Hunter Ranch, the place, was once a thriving cattle operation in Doniphan County, Kansas. Roger took refuge there in 1996 after the death of his first wife, Julie, and wrote the cycle of poems that would become Hunter Ranch, the book, four years later. Julie was an inexhaustible source of inspiration in Roger's life and work before her death as I recall, and continues to inspire him and his work in the poems of Hunter Ranch. Julie appears in name or character in less than half the poems, but her spirit and legacy are the bedrock for the other poems. That Roger does not dwell on what must surely be his unbearable grief for her, as other lesser poets might, is a testament and measure of Roger's professionalism. Roger (inadvertently perhaps) sums up Hunter Ranch himself in the poem "In Wolf River Valley" from the collection:
How eager I am to enter
the closely guarded rooms
where love is not itself until lost
until it becomes memory, becomes art.
The cover of Hunter Ranch, like the covers of most small press poetry books, appears uninspired and, in the case of this book in particular, antithetic to its contents, the poems both a colorful, moving and meticulously detailed study of Roger's past and a lasting monument to it. The cover is dark and foreboding, composed of a black-and-white photograph of Roger beside an old barn on a gray overcast day, presumably at Hunter Ranch, with the title set in Times in dark forest green and the blurb set in Helvetica in black, Times and Helvetica being arguably the two most common typefaces of the last century. The quality of the photo itself, slightly blurry and out of focus, resembling a tintype from the early days of photography, likewise contrasts the powerful imagery and rich colorful specific details of Roger's poetry.
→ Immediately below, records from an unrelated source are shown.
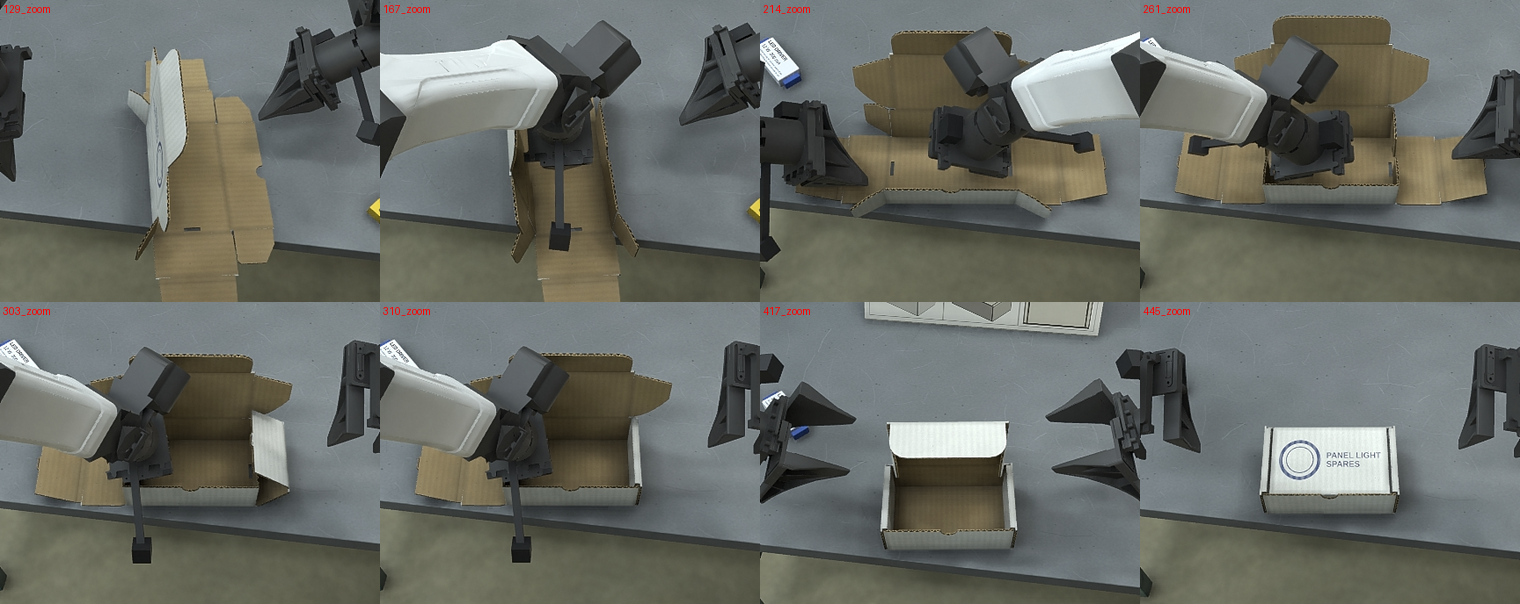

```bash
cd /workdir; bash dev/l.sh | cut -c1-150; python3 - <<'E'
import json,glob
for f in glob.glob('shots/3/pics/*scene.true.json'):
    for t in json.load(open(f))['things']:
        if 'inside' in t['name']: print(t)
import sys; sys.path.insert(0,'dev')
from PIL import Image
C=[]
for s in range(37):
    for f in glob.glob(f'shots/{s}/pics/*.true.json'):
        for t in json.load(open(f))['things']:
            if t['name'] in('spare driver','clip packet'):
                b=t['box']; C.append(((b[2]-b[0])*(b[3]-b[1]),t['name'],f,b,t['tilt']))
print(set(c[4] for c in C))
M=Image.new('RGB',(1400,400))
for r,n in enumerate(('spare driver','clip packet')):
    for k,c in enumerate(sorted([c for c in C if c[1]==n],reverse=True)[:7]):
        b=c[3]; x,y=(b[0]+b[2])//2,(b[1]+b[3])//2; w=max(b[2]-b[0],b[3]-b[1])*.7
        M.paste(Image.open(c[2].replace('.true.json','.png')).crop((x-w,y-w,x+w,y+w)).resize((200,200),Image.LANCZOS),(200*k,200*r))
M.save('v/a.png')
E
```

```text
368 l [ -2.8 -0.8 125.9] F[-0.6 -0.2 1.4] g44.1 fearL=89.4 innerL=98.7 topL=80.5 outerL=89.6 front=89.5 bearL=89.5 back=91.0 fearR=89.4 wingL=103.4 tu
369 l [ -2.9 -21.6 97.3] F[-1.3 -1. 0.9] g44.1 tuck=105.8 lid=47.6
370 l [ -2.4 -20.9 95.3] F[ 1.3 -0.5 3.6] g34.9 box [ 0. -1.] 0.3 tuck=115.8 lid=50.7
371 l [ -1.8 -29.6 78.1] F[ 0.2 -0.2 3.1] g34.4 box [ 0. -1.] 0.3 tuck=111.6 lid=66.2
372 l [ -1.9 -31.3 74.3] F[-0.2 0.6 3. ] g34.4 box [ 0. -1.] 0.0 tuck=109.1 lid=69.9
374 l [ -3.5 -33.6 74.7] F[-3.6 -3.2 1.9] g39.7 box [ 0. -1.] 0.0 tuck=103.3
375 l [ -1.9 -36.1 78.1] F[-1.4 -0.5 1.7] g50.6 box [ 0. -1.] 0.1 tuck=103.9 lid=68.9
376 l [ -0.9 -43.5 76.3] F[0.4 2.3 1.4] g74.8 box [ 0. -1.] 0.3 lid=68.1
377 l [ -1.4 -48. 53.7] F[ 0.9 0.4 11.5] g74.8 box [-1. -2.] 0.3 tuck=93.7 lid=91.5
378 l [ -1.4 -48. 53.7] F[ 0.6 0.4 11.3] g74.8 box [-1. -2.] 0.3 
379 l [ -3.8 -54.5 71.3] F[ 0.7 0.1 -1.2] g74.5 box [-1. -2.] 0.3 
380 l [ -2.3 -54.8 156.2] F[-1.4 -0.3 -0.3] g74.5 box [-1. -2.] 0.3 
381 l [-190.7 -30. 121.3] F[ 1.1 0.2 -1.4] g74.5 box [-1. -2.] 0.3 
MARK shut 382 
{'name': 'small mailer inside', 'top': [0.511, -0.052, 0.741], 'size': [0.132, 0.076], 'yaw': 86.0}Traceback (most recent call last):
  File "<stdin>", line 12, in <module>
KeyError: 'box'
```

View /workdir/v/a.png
The whole effect contradicts the carefully wrought work inside, but on closer consideration, one discovers that the cover, like the book's contents, works in multiple contradictory but complementary dramatic dimensions that are difficult to express in any medium but Roger's poems. On one level Hunter Ranch is Roger's means to exorcise his grief for the death of his wife and the unscripted chaos that her death brings. At the same time, readers witness and share this intensely personal experience with Roger, but for readers this experience both ends and repeats with every reading of Hunter Ranch. Readers now, like Roger, are haunted (bittersweetly) by it, at least for a time. That the typical seasonal cycle is skewed by one season in Hunter Ranch, ending with Winter, the season of death, instead of Spring, the season of rebirth, only serves to underscore the dramatic tensions at work in Hunter Ranch.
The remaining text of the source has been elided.